Overemphasis of the genre-elements can obscure,
And in the worst cases displace,
What really matters.

     And what is that? Why, it’s people. People changing and growing. People overcoming their weaknesses. Most important of all, people learning to love and to accept love: love of self, love of others, and the love of God.

     Ultimately, love is everything. – M. Scott Peck

     May God bless and keep you all!

1 comment

  1. That is one of the defining tasks of someone who wants to achieve maturity.
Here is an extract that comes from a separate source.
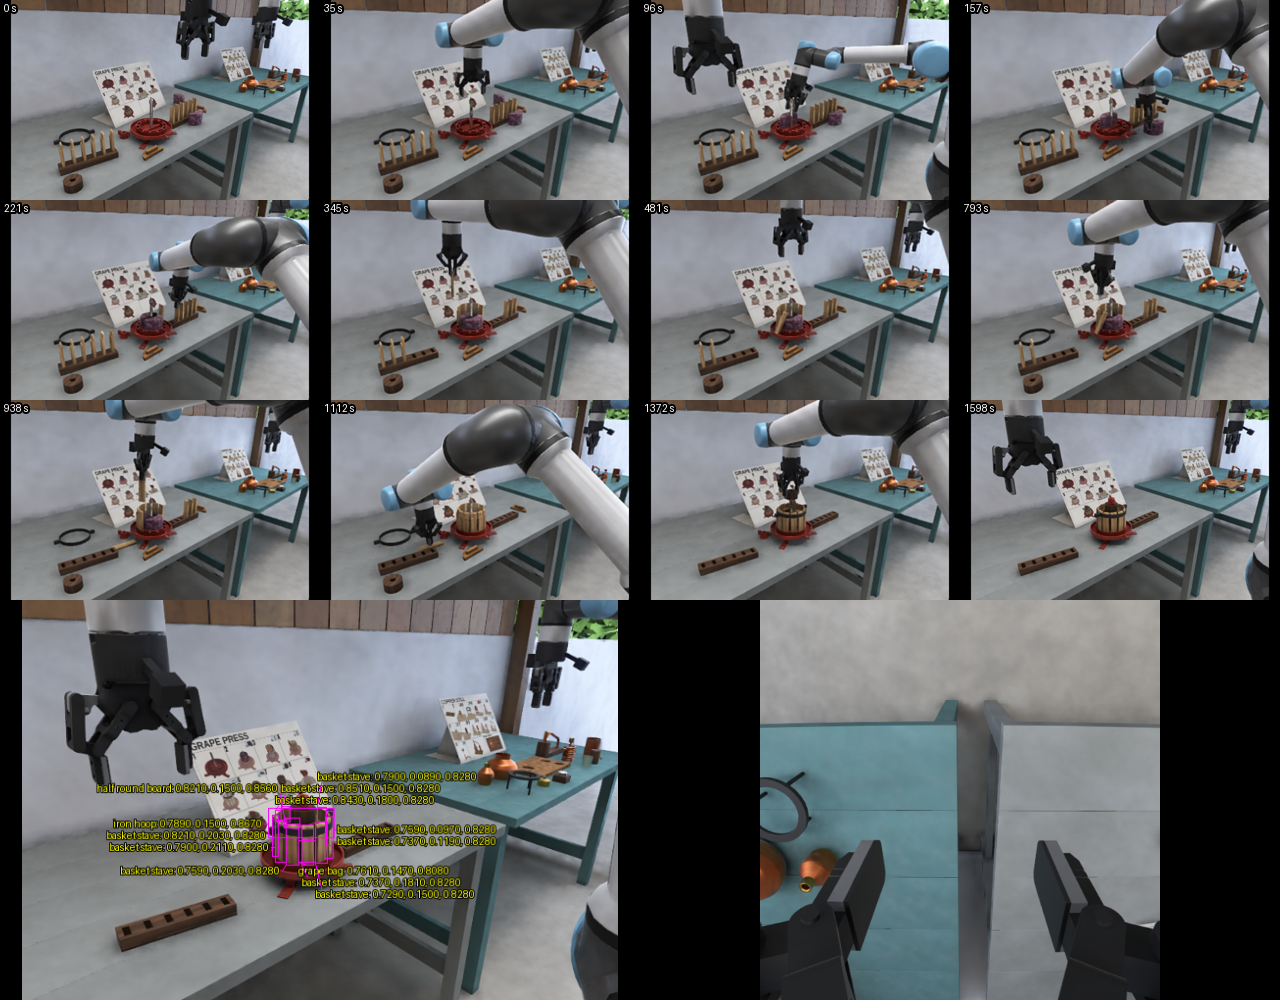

And, that mature status can elude many an aged person. Just think of all those on the Left, who still refer to themselves as a ‘kid’, even though there may be more silver than dark hairs (at least, at the roots).
    Botox, cosmetic surgery to shore up drooping skin (and, not medically necessary), aggressive use of hair color to hide the factual process of aging. All are chewing up many a BB’s retirement accounts.
    And, for what? It’s obvious to others that the delusional senior is rapidly aging. Despite the occasional celebrity (Jane Fonda, Susan Sarandon, et al) whose carefully posed and curated appearanceS (dim lighting, clever angles, use of de-aging filters) hit the headlines, they are getting OLD. And, generally, without a life companion, other than those they pay for.
    They use their money to contribute to ‘activist’ causes. Those donations buy them pseudo-adoration of their opinions. And, I feel confident, laughter and derision behind their backs.